I smiled. I didn’t touch him, though I would have if I’d thought for a second he wouldn’t, Tokyo-ishly, take it as assault.

He was a changeable thing. He was a late bloomer just like I’d thought, and he was coming into himself more and more every time I saw him. He had been fragile as a young man, but he was in his thirties now and glowing. Nothing else about him had changed. He was still exactly the same pensive person he had been in China, and when I’d found him watching a cricket match at his school fifteen years ago.

There were women I didn’t know taking up all the chairs at the other end of the room, so I took a tray of tea things and made it on top of the piano. He closed the lid over the keys so we could use it as a counter. Once the tea was poured and cooling, I saw how he was looking at my wrist, which still had Raphael’s rosary wound around it. I rested the heel of my hand on the edge of the piano lid, the beads imprinting the underside of my arm. He didn’t tell me not to, although it was a nervous habit he must have noticed before.
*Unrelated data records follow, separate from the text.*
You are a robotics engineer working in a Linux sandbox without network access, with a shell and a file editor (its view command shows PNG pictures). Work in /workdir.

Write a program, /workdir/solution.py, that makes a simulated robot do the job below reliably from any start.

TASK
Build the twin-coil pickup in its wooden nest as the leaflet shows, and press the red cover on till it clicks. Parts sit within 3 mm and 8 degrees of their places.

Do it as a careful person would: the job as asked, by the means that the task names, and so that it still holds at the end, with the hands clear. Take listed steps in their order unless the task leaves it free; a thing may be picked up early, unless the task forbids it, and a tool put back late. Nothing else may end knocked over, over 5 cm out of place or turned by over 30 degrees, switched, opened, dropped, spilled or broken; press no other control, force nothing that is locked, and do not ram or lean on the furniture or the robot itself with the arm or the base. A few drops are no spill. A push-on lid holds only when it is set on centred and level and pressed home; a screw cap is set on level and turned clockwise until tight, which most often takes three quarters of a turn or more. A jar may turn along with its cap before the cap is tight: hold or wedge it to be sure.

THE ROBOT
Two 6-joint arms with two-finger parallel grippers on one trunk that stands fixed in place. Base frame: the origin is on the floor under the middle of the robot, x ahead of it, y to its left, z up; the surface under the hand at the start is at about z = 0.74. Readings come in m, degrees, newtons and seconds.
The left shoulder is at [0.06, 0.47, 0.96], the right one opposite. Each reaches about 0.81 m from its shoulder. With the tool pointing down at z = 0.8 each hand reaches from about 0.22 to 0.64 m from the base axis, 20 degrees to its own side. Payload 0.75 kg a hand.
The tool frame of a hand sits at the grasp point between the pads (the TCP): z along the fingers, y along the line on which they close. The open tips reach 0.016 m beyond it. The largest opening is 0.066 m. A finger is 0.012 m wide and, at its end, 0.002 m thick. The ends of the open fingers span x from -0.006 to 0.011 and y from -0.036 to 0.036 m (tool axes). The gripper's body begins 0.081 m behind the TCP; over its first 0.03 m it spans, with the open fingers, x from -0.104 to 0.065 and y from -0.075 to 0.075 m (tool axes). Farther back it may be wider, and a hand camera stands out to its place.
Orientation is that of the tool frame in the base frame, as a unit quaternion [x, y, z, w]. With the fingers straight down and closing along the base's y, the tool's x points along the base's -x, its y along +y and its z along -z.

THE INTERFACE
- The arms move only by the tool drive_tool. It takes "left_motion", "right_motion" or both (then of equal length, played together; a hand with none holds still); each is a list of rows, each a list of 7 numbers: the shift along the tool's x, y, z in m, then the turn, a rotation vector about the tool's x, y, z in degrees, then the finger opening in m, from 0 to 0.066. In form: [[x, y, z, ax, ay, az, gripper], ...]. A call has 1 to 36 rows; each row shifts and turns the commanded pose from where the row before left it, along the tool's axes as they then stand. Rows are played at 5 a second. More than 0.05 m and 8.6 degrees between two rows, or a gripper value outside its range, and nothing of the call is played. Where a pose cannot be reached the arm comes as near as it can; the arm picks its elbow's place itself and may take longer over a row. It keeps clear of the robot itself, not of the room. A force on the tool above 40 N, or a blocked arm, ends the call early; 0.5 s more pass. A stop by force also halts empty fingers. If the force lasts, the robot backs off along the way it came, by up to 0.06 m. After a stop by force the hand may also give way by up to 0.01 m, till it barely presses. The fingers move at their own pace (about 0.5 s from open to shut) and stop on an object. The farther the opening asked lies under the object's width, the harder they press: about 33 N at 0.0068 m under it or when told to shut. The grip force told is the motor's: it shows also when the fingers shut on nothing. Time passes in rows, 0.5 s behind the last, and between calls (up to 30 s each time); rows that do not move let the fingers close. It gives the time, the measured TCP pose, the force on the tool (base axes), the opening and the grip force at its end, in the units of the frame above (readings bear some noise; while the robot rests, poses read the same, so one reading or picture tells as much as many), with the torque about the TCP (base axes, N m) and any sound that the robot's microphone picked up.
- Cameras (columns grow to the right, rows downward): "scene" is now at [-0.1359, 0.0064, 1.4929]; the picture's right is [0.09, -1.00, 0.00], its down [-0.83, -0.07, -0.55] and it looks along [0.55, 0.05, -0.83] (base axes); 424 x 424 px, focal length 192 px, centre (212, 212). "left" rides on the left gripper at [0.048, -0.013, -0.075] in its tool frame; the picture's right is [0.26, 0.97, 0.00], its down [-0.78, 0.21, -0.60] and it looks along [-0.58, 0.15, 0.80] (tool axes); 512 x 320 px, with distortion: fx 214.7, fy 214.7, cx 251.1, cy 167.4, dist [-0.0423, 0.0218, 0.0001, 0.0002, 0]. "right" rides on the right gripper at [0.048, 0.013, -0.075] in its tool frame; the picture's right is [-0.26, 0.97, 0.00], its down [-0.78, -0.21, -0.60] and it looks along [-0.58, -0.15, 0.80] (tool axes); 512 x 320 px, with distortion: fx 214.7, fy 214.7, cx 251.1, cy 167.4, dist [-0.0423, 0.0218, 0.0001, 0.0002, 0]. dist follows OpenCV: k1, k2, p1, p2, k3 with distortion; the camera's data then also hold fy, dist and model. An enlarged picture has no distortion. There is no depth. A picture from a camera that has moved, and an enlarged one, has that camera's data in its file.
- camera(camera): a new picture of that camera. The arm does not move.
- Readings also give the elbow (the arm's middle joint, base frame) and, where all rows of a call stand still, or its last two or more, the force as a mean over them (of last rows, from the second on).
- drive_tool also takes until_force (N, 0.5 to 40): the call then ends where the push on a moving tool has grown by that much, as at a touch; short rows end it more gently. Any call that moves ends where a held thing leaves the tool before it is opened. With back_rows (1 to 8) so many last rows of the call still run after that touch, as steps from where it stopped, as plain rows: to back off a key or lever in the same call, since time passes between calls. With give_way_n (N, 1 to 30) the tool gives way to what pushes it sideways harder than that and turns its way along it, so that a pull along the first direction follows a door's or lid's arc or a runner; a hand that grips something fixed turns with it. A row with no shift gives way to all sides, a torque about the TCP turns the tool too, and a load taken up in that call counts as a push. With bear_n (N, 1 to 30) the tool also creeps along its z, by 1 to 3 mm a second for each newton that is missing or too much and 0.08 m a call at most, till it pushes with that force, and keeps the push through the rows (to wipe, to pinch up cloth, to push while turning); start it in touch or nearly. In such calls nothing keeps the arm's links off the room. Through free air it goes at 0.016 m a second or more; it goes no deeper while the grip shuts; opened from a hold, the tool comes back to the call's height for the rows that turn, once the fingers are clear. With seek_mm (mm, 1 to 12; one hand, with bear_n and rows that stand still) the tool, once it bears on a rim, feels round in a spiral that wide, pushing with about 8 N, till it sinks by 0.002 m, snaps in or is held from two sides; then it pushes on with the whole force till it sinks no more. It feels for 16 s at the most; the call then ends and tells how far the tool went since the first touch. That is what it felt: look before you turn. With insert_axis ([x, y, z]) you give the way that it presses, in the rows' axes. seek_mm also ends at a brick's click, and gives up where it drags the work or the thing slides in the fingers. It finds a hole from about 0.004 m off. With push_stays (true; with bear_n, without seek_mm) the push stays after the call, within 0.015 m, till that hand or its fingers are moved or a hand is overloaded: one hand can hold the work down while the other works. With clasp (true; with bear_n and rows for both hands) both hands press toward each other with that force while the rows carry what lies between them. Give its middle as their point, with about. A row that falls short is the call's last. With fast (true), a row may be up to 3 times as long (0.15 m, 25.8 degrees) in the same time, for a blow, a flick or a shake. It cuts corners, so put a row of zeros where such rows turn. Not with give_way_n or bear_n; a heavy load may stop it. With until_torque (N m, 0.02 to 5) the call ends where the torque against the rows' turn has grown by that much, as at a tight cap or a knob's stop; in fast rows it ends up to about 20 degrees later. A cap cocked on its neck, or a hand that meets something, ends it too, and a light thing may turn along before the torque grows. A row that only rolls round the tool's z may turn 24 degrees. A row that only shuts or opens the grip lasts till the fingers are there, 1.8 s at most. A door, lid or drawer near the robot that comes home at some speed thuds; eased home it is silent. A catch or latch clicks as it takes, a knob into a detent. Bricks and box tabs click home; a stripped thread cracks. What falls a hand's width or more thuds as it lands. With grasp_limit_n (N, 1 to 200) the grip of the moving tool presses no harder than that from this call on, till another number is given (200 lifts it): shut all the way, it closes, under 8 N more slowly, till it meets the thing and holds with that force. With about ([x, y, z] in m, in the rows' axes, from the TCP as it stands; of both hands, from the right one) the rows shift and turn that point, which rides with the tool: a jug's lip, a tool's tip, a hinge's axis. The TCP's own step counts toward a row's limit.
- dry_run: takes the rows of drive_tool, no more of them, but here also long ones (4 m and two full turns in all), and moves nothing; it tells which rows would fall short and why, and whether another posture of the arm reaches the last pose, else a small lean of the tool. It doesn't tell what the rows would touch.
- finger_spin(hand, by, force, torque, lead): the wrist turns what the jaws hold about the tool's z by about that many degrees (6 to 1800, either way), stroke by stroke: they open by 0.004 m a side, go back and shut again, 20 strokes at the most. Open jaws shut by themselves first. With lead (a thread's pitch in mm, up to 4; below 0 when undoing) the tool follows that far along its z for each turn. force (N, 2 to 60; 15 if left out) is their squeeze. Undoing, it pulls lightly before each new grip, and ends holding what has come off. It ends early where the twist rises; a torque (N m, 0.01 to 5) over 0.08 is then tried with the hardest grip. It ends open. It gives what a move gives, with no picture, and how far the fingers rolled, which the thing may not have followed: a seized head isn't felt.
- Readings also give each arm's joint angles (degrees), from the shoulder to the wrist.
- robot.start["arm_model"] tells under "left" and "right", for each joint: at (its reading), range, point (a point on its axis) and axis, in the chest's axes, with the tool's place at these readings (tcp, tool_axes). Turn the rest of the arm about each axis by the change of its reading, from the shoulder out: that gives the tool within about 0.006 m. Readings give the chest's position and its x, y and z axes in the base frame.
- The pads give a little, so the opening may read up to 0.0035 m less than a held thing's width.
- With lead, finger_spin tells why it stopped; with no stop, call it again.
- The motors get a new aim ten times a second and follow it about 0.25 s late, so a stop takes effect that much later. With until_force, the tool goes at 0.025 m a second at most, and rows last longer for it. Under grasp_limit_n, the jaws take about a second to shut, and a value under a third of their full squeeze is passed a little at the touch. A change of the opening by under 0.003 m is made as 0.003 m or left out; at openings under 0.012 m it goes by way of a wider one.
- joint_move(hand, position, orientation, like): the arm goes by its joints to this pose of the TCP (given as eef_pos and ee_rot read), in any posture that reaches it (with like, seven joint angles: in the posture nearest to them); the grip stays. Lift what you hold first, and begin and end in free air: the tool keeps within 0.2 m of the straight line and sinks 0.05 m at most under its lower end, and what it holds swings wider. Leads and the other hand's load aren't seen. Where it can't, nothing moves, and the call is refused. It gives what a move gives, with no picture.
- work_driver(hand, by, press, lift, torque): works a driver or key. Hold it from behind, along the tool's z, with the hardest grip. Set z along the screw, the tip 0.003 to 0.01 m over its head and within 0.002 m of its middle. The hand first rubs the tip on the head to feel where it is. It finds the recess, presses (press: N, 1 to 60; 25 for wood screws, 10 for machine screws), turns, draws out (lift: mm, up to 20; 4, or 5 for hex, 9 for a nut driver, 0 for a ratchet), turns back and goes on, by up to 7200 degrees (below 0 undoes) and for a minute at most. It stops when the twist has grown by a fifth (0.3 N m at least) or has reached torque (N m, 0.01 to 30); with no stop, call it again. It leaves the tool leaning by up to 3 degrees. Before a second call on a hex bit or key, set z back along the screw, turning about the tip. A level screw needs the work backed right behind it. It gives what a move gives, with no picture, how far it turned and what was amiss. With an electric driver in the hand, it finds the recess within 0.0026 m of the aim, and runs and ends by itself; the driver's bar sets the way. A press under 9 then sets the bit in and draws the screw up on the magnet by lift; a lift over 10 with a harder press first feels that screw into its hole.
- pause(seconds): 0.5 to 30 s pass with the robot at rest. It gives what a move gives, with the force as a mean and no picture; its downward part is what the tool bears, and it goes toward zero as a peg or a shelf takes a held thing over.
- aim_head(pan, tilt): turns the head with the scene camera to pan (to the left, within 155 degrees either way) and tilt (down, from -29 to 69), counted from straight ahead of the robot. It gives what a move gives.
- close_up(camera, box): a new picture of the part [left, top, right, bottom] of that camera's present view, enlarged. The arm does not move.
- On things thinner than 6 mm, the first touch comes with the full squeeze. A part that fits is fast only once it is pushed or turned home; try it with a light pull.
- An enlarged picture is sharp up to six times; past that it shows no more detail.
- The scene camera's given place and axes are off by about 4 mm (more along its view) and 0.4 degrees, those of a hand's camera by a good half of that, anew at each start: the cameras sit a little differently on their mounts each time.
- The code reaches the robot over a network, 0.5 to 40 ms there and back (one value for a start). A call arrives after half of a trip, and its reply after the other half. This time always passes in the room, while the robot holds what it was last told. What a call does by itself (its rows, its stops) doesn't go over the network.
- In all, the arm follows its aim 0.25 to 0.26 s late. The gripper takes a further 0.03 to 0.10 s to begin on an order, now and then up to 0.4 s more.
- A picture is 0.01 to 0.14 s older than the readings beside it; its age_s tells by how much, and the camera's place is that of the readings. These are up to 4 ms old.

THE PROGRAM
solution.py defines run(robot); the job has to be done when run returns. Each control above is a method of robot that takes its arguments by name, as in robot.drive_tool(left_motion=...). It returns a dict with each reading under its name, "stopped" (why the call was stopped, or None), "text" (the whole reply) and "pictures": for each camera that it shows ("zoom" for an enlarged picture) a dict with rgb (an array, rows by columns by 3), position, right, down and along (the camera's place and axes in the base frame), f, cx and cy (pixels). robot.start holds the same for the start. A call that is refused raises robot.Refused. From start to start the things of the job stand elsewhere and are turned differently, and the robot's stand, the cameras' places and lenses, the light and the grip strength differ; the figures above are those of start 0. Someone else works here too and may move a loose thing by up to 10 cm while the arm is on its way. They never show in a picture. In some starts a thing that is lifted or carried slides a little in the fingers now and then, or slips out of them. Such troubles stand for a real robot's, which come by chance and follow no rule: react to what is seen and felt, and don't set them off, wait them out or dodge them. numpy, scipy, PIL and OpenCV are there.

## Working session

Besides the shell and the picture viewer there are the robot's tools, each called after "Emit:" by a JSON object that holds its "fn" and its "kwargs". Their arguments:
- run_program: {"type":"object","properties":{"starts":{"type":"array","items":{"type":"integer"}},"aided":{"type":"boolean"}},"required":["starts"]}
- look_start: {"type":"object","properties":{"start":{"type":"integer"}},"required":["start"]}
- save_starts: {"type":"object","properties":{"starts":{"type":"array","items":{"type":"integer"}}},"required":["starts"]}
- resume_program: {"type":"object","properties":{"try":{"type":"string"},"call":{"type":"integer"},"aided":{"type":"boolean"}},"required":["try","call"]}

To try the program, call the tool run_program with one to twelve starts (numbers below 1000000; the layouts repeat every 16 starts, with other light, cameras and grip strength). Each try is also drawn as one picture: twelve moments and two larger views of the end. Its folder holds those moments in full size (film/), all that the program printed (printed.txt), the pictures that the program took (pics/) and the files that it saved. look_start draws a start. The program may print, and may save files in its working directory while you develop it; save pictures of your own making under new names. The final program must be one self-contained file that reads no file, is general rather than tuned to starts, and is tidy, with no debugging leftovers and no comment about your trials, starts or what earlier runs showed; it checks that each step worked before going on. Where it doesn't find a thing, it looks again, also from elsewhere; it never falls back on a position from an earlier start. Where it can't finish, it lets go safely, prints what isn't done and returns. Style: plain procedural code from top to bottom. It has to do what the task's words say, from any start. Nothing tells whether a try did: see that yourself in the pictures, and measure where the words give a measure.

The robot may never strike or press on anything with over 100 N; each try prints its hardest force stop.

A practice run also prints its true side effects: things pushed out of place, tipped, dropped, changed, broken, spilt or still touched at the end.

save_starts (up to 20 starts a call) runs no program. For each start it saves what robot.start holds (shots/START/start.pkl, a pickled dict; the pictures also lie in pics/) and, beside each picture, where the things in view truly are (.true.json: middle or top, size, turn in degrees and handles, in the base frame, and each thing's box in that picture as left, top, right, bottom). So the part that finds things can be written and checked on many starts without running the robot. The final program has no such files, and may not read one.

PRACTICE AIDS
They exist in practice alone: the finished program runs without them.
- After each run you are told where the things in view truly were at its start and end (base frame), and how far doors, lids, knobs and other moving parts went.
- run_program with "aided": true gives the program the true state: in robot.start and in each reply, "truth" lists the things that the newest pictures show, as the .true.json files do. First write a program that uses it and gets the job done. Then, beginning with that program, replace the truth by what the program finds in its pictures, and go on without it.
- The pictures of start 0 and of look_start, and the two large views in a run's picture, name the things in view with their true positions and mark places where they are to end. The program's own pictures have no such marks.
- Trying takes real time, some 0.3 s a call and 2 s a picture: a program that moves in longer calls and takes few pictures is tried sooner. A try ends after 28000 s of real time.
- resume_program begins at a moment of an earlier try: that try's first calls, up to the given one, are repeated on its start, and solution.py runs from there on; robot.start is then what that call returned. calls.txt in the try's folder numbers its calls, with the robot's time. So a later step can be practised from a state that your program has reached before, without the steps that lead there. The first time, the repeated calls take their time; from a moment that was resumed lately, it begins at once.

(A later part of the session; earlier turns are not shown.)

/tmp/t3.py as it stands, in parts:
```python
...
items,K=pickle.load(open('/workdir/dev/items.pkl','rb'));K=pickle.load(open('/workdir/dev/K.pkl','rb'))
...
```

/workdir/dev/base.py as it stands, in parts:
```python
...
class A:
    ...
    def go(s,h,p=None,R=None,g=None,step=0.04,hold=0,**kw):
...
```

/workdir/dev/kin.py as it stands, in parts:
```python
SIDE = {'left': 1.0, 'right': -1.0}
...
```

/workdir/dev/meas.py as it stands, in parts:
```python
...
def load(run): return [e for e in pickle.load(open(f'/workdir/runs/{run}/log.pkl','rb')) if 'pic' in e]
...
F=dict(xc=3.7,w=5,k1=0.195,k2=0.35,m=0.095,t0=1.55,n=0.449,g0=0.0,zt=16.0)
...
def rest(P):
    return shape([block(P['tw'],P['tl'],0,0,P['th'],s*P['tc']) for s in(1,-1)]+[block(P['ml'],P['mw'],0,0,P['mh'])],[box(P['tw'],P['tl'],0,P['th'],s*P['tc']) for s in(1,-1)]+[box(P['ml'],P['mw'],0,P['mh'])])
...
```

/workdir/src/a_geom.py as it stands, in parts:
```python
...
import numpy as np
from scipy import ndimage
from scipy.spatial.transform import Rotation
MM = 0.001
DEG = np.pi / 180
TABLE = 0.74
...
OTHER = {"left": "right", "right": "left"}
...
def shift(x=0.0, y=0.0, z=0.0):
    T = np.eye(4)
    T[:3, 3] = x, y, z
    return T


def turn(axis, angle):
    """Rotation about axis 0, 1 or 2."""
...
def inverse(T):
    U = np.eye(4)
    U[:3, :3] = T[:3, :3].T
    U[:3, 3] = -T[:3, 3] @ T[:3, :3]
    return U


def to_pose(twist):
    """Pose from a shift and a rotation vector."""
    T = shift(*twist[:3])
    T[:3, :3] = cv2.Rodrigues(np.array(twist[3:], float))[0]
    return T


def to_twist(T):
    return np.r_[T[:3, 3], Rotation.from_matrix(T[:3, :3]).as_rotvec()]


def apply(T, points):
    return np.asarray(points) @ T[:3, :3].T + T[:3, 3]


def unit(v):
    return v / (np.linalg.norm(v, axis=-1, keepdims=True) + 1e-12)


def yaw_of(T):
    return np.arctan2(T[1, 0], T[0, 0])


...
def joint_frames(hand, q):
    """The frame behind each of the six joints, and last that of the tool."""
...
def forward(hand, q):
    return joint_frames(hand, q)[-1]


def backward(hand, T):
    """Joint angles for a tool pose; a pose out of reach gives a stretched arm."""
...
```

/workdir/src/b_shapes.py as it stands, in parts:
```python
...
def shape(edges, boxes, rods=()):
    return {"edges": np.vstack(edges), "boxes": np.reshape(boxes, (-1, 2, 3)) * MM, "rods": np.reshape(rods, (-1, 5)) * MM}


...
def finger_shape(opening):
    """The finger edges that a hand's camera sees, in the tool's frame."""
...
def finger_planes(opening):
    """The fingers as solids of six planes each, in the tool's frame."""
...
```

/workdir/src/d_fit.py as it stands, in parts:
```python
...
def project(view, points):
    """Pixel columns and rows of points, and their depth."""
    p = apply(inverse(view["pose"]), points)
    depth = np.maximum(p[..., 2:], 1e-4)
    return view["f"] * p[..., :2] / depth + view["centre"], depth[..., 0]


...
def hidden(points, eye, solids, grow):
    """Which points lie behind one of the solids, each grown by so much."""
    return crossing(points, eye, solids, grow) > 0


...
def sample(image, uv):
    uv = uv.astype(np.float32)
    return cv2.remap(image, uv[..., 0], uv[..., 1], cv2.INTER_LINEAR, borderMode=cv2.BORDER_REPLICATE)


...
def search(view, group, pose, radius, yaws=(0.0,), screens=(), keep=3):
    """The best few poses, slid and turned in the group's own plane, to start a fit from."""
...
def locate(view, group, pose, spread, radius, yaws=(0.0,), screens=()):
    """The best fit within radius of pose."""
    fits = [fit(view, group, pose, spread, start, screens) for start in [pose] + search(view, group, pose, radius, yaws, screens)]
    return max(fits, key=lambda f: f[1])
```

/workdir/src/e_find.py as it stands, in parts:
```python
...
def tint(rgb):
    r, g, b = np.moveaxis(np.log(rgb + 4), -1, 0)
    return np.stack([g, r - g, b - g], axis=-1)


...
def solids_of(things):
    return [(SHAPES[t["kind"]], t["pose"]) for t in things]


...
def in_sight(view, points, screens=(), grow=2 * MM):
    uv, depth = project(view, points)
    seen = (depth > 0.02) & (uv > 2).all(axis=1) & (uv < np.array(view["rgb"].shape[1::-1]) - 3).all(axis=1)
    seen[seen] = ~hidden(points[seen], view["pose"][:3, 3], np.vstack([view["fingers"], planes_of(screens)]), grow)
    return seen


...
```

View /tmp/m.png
‘Who are all these people?’ he said instead.

‘Apart from Minna and Cecily, no idea. Their friends.’

‘Why are they inviting people to your house?’

‘They invited themselves and then said it seemed empty. I think I might be Minna’s winter project. She’s worried that I’ll be upset about Charles. And apparently when you say in a moment of good-willed absentmindedness that you’ll be someone’s godfather, it turns out that you’re actually signing away all your worldly goods to her, including your house and any available Christmases. Actually I quite like all the noise,’ I admitted.

He smiled. ‘Me too. Listen, did I imagine that you’re going to Peru in June?’